En otra senda el interés por lo sobrenatural que acompañaba al Romanticismo y la apertura cultural que se produjo tras el fallecimiento de Fernando VII dieron entrada a la narrativa fantástica. Procedente de Inglaterra o Alemania, llegó a España a través de autores franceses. Seguían la estela de Hoffmann y practicaron dicho género Nodier, Gautier, Erckmann–Chatrian o incluso los mismos Hugo, Sand, Dumas o Balzac en algunos de sus volúmenes (sobre las traducciones de relatos franceses fantásticos, véase Giné y Palacios 2005).

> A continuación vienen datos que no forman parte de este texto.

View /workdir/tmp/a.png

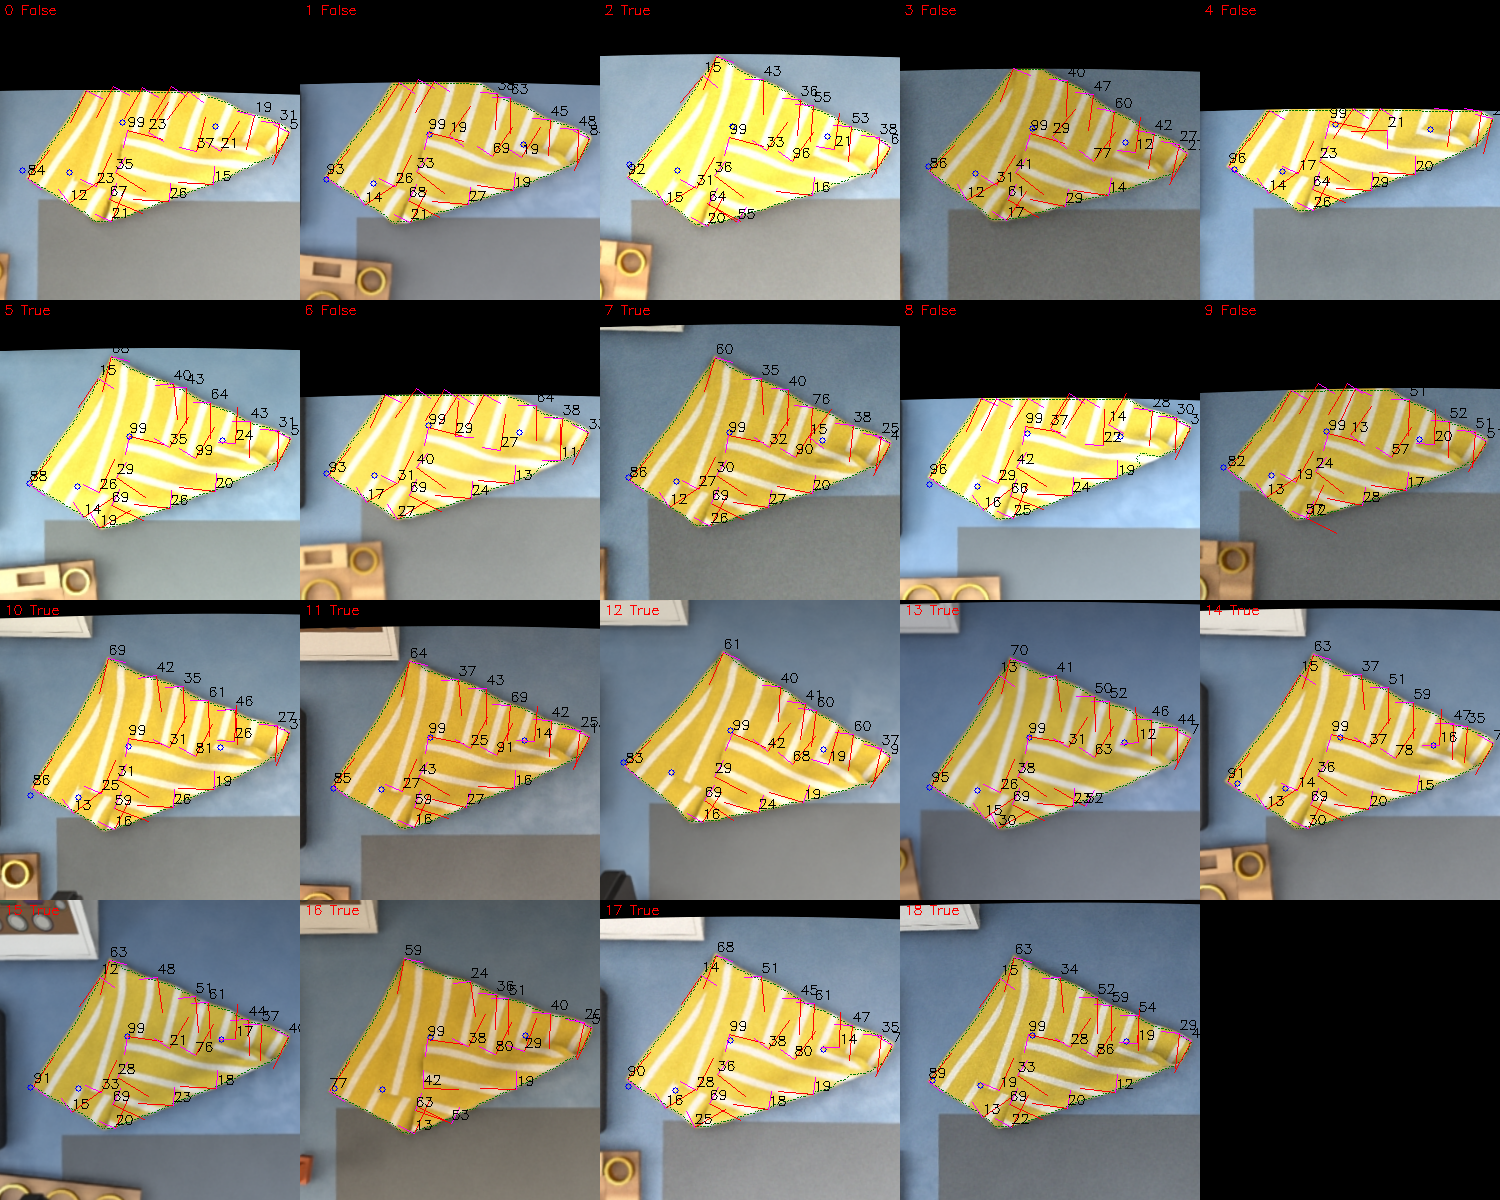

Las traducciones de novelas góticas a partir de los años 20 contribuyeron a su éxito. Si Pigault–Lebrun y el vizconde d’Arlincourt fueron pioneros en ese modelo variándolo con rasgos propios de la novela histórica –imitaban así a W. Scott– Frédéric Soulié marcó su impronta en España: sus tres novelas Carlos y Cromwell o Los dos cadáveres (1837), Las memorias del diablo (1837) o El vizconde de Béziers (1845) contaron con varias ediciones en la Península. Cabe también destacar a Jules Janin con El asno muerto, novela filosófica (traducida en 1845 y reeditada en 1855 y 1890) por el aspecto innovador que introdujo en el género de la escritura gótica al insertar el humor y la ironía incluso en las escenas más oscuras de su obra. A partir de 1837 Nodier fue el más destacado entre el público español. La mitad de sus relatos, los más populares, fueron vertidos al castellano y dieron cuenta así de las variaciones que constituyen su escritura (Roas 2001: 170–171). En cambio, ni la producción de Gautier ni la de Mérimée lograron alcanzar las cotas conseguidas en su país.15 Del primero, entre 1831 y 1865, solo se publicaron seis de sus quince narraciones fantásticas, dispusieron de contadas reediciones y la versión en español de su conocido relato «La morte amoureuse» (1836) no se llevó a cabo hasta 1884. Del segundo, únicamente La Vénus d’Ille fue incorporada al volumen Cuentos y novelas publicado en las postrimerías de siglo. Quienes ocuparon las primeras filas en la segunda mitad de siglo fueron Erckmann–Chatrian. Su combinación de los recursos de Poe o la influencia de Hoffmann unidos a las características de la novela popular encontraron eco primero en la prensa. Más tarde se reunieron principalmente en cuatro volúmenes: Cuentos de las orillas del Rhin (1864), Cuentos populares (1868), Cuentos fantásticos (1872) y Cuentos de los Vosgos (1883). Por el contrario, ni Henri Rivière, ni el maestro del cuento, Maupassant, tuvieron en esos momentos una gran suerte en el ámbito de la literatura fantástica: de la treintena de relatos de este último solo Le Horla logra cierta repercusión en España. Del mismo modo, habrá que esperar a 1919 para que Villiers de l’Isle–Adam tenga su oportunidad española de la mano de Ramón Gómez de la Serna.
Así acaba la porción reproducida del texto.